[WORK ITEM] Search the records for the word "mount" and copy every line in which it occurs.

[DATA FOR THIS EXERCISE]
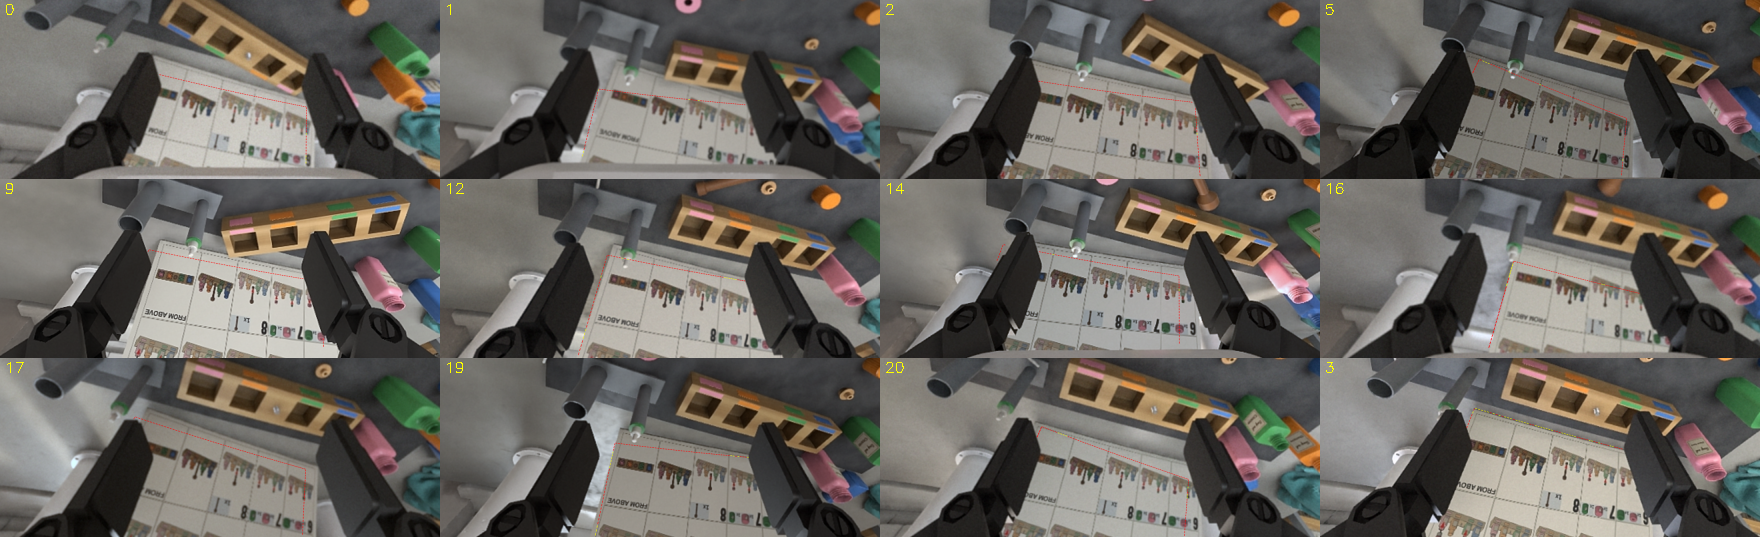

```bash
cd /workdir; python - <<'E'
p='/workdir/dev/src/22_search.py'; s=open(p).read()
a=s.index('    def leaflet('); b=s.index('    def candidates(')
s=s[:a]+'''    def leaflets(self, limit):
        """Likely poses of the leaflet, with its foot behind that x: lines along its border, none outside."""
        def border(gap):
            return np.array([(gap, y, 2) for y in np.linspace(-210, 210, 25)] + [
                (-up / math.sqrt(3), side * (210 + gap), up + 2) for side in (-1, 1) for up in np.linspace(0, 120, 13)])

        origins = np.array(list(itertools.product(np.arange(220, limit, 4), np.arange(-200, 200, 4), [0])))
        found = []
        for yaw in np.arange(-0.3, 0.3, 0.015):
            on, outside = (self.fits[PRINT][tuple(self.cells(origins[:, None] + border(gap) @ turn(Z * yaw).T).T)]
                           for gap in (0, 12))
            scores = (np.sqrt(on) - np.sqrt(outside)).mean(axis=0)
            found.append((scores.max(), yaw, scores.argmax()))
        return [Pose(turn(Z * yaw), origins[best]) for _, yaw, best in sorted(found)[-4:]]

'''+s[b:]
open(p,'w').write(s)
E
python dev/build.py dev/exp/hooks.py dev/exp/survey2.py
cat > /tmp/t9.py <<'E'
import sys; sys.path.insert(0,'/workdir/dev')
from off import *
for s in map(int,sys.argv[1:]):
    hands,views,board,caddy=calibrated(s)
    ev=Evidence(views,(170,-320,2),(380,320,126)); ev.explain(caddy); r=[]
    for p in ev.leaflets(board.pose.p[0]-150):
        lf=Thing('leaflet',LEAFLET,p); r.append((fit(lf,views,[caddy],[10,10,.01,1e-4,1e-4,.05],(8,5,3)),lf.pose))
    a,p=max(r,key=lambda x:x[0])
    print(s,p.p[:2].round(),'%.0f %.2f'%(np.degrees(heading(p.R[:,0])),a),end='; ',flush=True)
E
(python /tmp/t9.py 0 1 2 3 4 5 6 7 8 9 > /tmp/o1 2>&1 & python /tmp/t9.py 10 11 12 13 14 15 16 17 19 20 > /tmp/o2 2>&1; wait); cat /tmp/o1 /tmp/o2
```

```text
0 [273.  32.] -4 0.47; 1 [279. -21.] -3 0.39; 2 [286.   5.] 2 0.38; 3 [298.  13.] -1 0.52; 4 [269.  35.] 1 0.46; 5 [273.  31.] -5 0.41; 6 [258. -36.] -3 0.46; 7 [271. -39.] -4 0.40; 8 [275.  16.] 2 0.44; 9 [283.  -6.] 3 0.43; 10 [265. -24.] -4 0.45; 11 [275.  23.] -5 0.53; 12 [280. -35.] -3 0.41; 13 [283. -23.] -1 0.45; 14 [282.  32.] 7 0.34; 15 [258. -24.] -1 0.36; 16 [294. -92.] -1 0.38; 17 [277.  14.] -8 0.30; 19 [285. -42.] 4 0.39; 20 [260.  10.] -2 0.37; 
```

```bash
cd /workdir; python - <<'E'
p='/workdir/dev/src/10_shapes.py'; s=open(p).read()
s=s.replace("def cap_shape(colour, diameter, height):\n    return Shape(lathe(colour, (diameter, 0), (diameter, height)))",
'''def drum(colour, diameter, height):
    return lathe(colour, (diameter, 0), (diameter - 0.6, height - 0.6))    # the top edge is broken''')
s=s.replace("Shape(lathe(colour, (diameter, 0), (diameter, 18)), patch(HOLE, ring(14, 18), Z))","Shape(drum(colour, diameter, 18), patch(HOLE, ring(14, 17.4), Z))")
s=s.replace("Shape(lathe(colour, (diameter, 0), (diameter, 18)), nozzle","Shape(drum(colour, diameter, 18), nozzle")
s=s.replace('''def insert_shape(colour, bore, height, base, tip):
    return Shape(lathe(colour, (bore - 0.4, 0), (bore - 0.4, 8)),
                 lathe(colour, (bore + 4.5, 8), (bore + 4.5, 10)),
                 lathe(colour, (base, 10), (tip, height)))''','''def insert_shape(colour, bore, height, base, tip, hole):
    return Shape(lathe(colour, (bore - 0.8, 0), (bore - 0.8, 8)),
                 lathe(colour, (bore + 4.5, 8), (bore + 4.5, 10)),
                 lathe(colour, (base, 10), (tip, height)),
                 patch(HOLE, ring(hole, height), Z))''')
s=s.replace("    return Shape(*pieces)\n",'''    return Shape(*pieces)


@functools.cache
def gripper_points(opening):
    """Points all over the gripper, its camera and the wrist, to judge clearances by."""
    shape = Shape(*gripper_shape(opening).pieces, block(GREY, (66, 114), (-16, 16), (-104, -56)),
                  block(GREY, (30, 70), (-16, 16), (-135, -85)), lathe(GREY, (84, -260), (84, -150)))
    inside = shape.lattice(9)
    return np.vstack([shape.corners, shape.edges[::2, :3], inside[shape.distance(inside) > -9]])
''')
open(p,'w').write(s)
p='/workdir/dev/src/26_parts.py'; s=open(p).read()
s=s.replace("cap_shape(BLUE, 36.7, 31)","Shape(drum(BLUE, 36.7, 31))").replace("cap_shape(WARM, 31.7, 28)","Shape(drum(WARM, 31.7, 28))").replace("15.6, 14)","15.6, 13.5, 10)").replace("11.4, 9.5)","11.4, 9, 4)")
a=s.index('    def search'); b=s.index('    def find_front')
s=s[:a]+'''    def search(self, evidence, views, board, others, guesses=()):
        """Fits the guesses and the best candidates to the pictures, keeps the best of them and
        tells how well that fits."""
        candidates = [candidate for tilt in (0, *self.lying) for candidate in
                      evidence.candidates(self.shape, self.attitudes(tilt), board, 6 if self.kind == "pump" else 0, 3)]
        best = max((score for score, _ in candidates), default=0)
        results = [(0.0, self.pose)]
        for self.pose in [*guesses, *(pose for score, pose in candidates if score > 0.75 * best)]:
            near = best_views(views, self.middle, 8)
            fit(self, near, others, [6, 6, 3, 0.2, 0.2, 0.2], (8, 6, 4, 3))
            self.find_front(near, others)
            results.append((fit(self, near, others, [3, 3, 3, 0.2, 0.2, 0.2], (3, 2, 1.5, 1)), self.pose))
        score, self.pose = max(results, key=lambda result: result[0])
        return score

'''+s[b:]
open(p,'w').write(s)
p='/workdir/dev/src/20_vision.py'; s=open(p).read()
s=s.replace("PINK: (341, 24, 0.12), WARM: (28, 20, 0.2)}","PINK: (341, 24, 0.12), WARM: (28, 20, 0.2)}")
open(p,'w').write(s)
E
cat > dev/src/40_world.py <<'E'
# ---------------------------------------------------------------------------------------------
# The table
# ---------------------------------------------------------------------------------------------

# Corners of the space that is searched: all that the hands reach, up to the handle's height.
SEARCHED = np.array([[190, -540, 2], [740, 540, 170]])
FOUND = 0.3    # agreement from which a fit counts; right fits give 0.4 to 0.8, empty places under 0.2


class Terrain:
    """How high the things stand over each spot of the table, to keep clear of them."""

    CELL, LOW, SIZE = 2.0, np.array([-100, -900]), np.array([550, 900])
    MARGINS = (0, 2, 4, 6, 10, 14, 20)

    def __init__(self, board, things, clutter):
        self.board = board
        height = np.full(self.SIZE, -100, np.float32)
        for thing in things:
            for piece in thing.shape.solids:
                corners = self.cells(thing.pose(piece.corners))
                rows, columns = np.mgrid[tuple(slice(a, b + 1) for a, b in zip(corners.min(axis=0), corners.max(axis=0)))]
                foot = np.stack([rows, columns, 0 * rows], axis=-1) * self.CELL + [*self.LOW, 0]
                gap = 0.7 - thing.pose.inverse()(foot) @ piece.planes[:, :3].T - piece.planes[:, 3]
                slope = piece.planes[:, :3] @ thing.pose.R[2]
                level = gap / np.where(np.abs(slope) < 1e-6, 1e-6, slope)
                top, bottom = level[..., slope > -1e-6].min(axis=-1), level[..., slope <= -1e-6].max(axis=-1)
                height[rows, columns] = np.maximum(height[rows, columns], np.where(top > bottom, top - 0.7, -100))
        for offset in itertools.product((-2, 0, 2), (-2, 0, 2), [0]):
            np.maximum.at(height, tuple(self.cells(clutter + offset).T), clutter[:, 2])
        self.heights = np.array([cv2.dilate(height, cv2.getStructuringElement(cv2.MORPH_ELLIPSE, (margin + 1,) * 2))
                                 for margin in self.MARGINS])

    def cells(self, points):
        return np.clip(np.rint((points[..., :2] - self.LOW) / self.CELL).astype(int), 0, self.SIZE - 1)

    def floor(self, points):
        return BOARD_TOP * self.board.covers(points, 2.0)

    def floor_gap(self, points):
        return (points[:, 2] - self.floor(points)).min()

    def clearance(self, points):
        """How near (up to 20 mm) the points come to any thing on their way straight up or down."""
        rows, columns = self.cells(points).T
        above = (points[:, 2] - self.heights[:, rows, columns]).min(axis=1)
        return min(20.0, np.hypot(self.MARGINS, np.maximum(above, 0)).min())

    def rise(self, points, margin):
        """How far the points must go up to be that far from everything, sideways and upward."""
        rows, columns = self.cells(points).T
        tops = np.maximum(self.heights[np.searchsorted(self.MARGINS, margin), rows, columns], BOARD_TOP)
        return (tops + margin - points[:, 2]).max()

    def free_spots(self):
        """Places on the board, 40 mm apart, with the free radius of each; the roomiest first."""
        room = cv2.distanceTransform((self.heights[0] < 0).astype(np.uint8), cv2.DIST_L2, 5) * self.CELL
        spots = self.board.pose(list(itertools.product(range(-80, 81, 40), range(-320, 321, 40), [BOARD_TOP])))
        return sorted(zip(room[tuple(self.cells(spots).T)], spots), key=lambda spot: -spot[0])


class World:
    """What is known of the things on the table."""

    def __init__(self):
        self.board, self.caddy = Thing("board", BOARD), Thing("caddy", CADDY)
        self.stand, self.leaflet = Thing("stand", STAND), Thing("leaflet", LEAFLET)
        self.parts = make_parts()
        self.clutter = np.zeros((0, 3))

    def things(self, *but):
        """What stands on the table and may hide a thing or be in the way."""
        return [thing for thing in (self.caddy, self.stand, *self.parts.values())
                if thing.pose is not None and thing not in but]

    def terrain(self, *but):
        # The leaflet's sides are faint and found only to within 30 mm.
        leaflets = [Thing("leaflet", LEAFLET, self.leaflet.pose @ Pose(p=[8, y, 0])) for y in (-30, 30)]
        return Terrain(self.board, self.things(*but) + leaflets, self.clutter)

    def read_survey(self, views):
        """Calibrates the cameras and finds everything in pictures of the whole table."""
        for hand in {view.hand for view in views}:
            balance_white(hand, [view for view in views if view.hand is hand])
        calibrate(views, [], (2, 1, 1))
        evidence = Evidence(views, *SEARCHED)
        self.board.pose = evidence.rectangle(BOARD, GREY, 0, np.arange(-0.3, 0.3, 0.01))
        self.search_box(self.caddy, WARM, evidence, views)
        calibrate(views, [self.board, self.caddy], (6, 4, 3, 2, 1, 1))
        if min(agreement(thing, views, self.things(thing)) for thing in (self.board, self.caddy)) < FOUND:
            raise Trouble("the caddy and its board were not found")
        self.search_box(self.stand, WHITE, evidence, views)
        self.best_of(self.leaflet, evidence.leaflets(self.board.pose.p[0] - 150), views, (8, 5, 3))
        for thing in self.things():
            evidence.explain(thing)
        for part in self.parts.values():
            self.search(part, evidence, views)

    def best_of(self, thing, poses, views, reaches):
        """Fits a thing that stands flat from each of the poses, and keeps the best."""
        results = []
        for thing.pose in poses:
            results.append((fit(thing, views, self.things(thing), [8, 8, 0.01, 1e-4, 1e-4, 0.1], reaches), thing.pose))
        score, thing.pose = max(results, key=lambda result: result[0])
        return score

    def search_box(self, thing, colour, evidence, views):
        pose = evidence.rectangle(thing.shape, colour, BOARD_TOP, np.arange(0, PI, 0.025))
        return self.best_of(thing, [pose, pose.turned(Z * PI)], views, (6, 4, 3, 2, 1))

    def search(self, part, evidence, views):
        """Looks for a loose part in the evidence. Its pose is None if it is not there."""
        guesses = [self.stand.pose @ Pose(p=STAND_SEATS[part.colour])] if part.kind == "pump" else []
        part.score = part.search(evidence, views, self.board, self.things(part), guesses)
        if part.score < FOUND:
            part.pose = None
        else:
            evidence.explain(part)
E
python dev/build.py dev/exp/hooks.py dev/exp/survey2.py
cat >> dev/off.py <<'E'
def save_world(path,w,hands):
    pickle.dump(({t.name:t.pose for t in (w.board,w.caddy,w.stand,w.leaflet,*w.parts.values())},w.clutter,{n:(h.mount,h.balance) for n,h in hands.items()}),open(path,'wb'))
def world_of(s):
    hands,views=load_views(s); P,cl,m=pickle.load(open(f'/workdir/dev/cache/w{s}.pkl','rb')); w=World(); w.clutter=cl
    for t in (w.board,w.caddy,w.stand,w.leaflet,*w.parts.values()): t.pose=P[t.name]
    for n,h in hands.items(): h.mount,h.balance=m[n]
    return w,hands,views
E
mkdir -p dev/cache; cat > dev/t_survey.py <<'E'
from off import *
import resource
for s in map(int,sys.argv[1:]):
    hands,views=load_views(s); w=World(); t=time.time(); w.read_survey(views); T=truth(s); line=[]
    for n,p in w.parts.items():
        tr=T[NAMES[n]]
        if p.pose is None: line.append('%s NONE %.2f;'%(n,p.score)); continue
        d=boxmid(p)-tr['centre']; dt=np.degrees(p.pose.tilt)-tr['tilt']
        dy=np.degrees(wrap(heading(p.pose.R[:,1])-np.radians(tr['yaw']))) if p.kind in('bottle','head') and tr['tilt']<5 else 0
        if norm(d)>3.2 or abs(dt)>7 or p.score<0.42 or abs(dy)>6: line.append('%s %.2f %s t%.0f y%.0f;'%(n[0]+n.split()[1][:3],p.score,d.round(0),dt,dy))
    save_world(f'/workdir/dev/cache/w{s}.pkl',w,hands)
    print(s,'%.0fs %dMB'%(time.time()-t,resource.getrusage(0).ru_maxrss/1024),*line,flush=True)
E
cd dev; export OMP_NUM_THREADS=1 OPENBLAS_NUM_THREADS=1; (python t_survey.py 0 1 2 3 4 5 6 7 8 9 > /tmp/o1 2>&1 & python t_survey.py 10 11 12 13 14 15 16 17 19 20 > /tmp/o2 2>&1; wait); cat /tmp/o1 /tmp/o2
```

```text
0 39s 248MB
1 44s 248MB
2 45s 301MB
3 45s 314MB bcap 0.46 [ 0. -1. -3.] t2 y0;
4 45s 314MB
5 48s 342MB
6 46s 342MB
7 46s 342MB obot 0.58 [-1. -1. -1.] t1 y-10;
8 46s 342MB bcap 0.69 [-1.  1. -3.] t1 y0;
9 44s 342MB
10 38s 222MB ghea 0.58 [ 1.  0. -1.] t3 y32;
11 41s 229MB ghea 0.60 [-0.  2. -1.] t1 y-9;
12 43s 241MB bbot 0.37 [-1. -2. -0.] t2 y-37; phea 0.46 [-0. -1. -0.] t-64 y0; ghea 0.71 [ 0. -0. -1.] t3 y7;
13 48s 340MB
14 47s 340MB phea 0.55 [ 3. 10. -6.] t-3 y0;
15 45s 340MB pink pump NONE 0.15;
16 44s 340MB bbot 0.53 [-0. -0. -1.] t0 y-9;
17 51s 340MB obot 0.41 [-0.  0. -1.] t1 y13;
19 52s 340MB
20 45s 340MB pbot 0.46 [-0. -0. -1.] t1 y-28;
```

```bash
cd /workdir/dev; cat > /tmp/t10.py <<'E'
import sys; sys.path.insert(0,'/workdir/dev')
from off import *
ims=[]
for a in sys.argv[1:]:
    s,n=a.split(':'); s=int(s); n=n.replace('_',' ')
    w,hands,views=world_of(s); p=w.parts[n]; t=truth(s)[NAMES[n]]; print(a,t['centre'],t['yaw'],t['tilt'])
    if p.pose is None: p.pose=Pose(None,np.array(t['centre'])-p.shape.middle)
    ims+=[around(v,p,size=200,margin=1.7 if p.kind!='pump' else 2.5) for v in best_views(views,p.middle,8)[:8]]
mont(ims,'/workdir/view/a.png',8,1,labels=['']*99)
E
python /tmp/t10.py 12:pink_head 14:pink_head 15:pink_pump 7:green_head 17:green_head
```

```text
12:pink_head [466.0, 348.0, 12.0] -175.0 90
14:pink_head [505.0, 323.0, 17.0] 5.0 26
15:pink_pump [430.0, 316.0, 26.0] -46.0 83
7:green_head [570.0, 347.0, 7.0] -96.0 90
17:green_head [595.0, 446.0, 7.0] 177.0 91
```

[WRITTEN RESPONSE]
    pickle.dump(({t.name:t.pose for t in (w.board,w.caddy,w.stand,w.leaflet,*w.parts.values())},w.clutter,{n:(h.mount,h.balance) for n,h in hands.items()}),open(path,'wb'))
    for n,h in hands.items(): h.mount,h.balance=m[n]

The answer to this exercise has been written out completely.